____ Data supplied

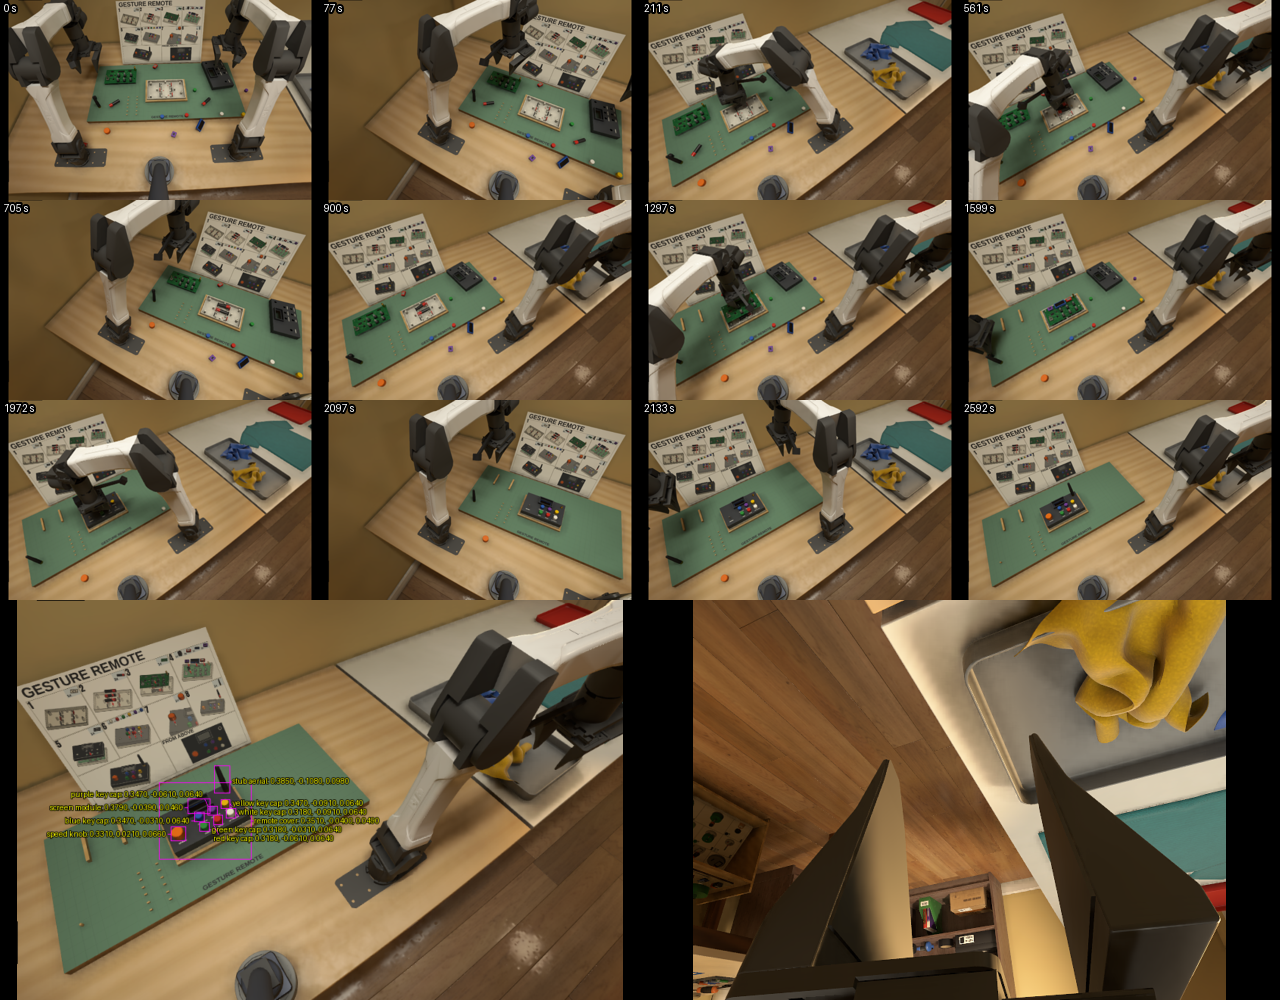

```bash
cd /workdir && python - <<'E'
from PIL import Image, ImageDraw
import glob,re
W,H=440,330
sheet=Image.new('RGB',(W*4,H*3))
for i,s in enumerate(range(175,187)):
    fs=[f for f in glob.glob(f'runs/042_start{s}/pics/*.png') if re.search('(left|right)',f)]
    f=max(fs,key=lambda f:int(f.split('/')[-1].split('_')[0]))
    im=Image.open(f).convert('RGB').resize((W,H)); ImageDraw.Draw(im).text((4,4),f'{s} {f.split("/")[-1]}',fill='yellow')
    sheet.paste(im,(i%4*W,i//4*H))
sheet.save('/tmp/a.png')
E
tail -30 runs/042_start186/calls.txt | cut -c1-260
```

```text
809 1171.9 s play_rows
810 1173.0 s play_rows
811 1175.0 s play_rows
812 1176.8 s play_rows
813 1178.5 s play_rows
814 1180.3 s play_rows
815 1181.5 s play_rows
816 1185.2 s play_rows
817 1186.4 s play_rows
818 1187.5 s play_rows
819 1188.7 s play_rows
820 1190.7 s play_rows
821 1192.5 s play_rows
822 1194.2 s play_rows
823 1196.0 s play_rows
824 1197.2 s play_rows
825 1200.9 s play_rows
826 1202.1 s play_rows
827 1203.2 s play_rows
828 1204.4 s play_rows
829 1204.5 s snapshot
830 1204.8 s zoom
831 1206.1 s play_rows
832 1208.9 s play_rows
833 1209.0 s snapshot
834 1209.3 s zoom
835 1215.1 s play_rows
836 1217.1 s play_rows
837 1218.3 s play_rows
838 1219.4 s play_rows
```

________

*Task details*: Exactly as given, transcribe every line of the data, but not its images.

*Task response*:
```bash
cd /workdir && python - <<'E'
from PIL import Image, ImageDraw
import glob,re
W,H=440,330
sheet=Image.new('RGB',(W*4,H*3))
for i,s in enumerate(range(175,187)):
    fs=[f for f in glob.glob(f'runs/042_start{s}/pics/*.png') if re.search('(left|right)',f)]
    f=max(fs,key=lambda f:int(f.split('/')[-1].split('_')[0]))
    im=Image.open(f).convert('RGB').resize((W,H)); ImageDraw.Draw(im).text((4,4),f'{s} {f.split("/")[-1]}',fill='yellow')
    sheet.paste(im,(i%4*W,i//4*H))
sheet.save('/tmp/a.png')
E
tail -30 runs/042_start186/calls.txt | cut -c1-260
```

```text
809 1171.9 s play_rows
810 1173.0 s play_rows
811 1175.0 s play_rows
812 1176.8 s play_rows
813 1178.5 s play_rows
814 1180.3 s play_rows
815 1181.5 s play_rows
816 1185.2 s play_rows
817 1186.4 s play_rows
818 1187.5 s play_rows
819 1188.7 s play_rows
820 1190.7 s play_rows
821 1192.5 s play_rows
822 1194.2 s play_rows
823 1196.0 s play_rows
824 1197.2 s play_rows
825 1200.9 s play_rows
826 1202.1 s play_rows
827 1203.2 s play_rows
828 1204.4 s play_rows
829 1204.5 s snapshot
830 1204.8 s zoom
831 1206.1 s play_rows
832 1208.9 s play_rows
833 1209.0 s snapshot
834 1209.3 s zoom
835 1215.1 s play_rows
836 1217.1 s play_rows
837 1218.3 s play_rows
838 1219.4 s play_rows
```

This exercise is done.